Despite the deaths of more than 500 Muslim Brotherhood supporters and the resulting retaliation
against Christian targets nationwide, Egypt's Christian community
stands with yesterday's decision by the military-backed transitional
government to break-up the pro-Morsi sit-ins.
"If a peaceful sit-in took place in Times Square and locked down the
city, how long would it take American authorities to disperse it?" said
Ramez Atallah, head of the Egyptian Bible Society. "The government spent
six weeks trying to solve this crisis, and finally used force. What
were the alternatives?"
Youssef Sidhom, editor-in-chief of Coptic newspaper Watani, explained why one alternative—to simply allow the protests to continue indefinitely—was not a better choice.
"If it had been a peaceful protest, we should leave it there. Have the
army encircle it to prevent more weapons from entering, and wait for
their morale to falter," he said. "But the sit-in surrounded 20 to 30
high-rise apartment buildings, and the people had to submit to daily
checks by the Muslim Brotherhood simply to go in and out of their
neighborhood.
"They were terrorists, holding hostage thousands of residents."
Egyptian analysts disagree
why the six weeks of negotiation with Islamist supporters of ousted
President Mohamed Morsi failed. But once the decision to disperse the
sit-in was taken, the confrontation was anything but peaceful.
The understanding of Christian leaders, however, reverses the predominant media narrative.
"The army did not attack the people," said Emad Gad, a prominent Coptic
politician in the Egyptian Social Democratic Party. "They used tear gas
and bulldozers, and were attacked by armed Brotherhood supporters, and
then responded in kind."
Government officials announced 43 police personnel were killed in the clashes.
Sidhom anticipated violence, but hoped the dispersal would not be
bloody. He praised the police for their self-restraint given the
response of armed protesters. But many critics find the security forces used excessive force.
But even so, Muslim political commentator Abdullah Schleifer faults the
Islamist misuse of the traditions initiated by Gandhi and Martin Luther
King Jr.
"Non-violence … meant this," he wrote for al-Arabia.
"Sitting or standing and offering no resistance to the British imperial
forces and the American southern police when they would move in to
arrest and often beat up the peaceful non-violent demonstrators.
"Non-violence does not mean building barricades to hold off the
Egyptian riot police and breaking up pavement stones to throw at them."

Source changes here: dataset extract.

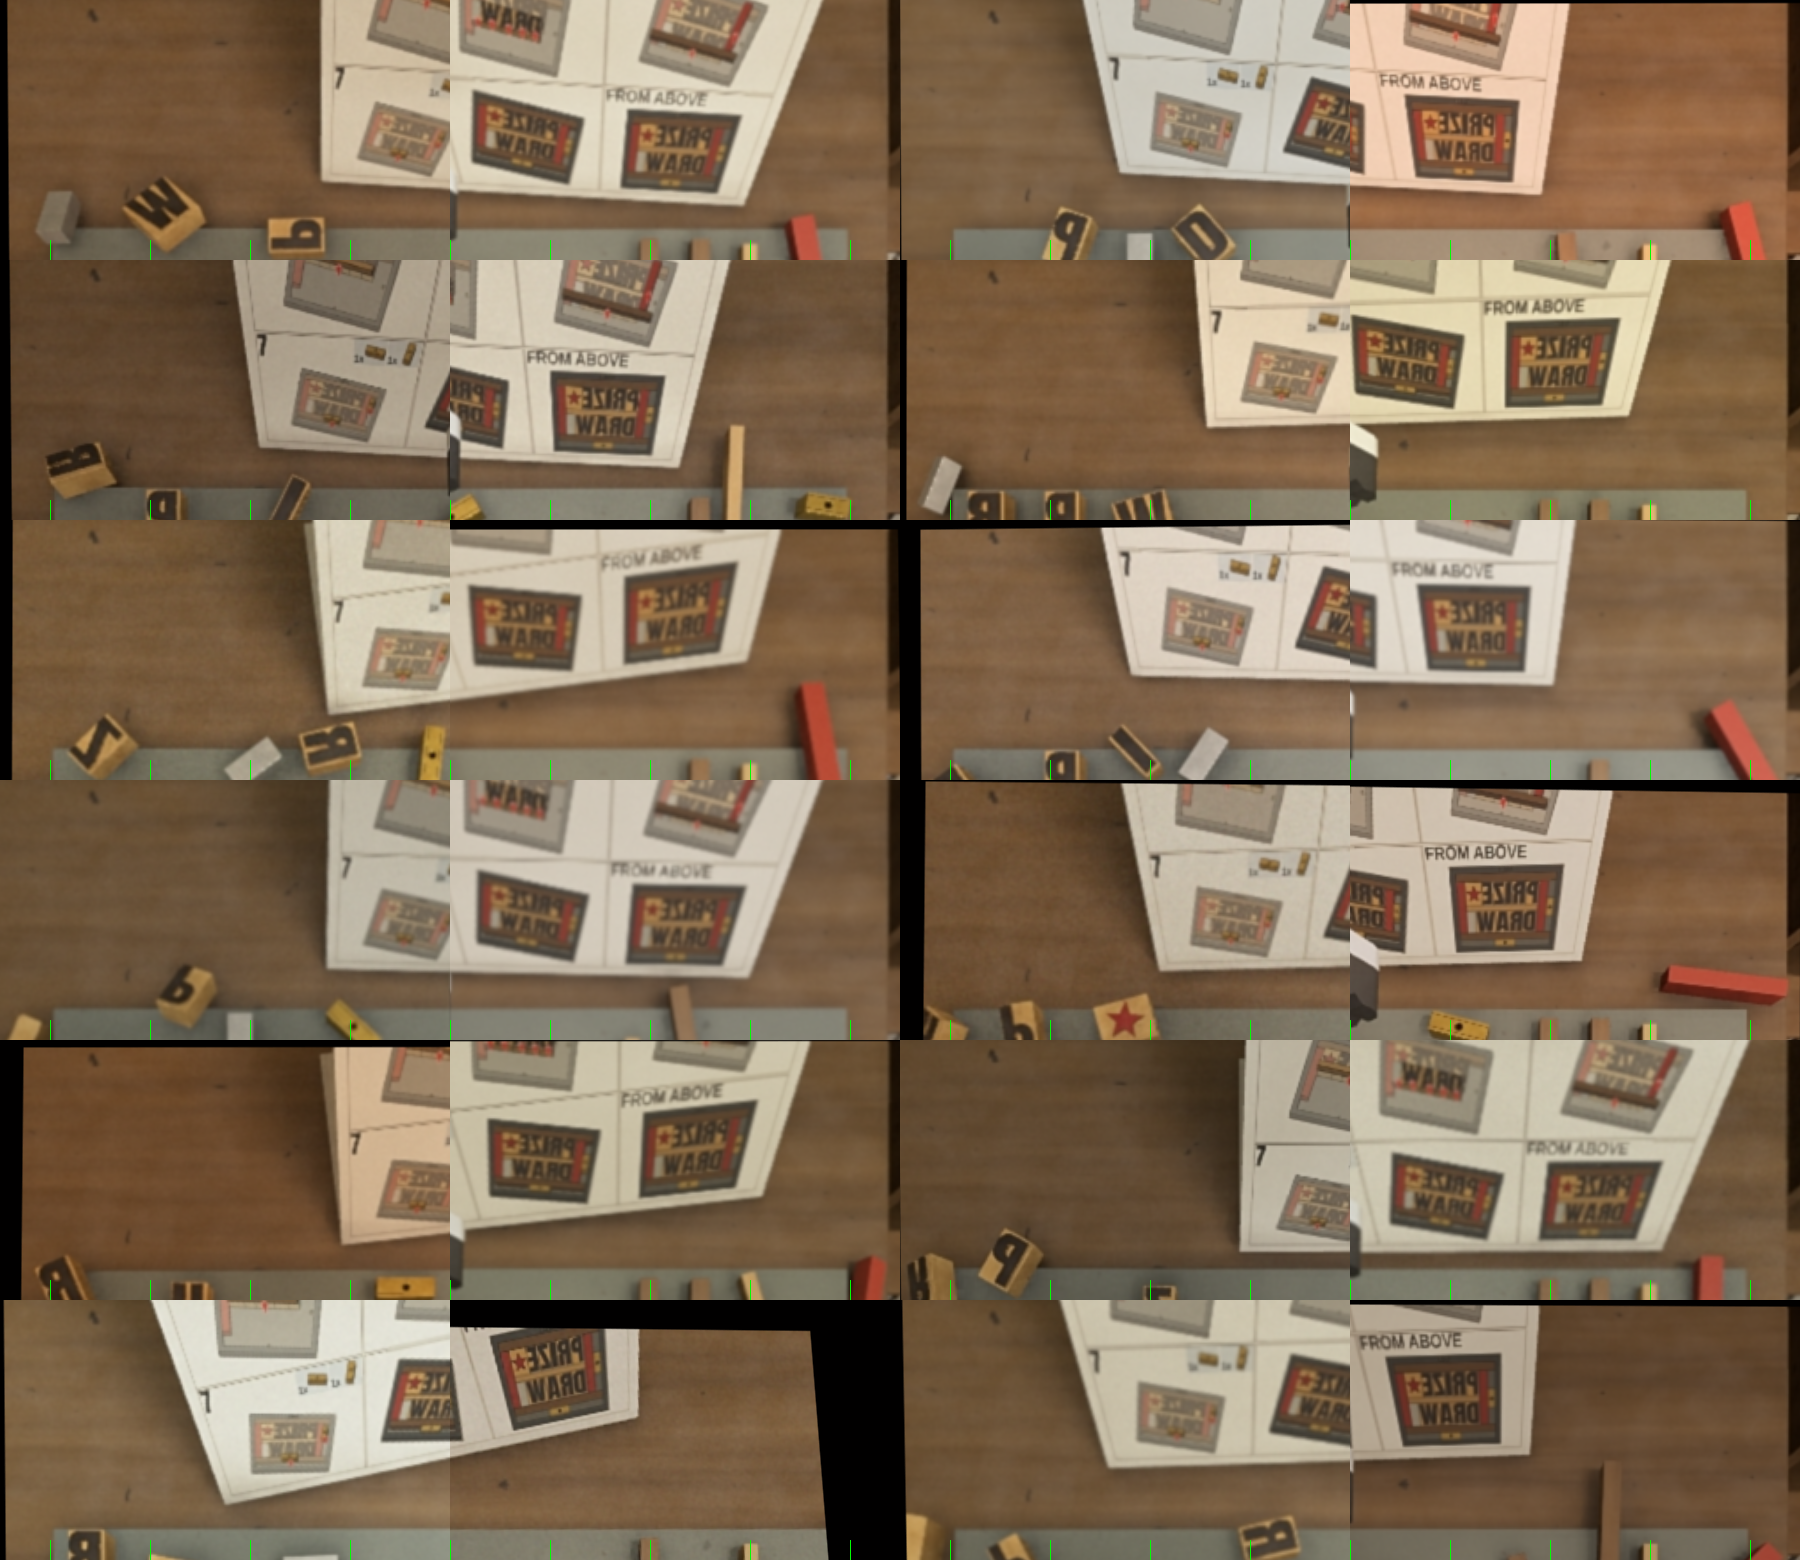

Egyptian officials were quick to highlight video and testify to the armed nature of many Islamist protesters within the sit-ins. Amnesty International condemned protesters for torturing opponents within their grounds, though the Brotherhood rejects this statement.
Yet beyond the actions surrounding the dispersal of the sit-ins,
Egyptian Christians find proof of violent Muslim Brotherhood intentions
in the numerous attacks on churches and other Christian targets that occurred in the aftermath. CT earlier highlighted the burning of two Bible Society bookstores in Upper Egypt. Atallah believes such violence was pre-planned.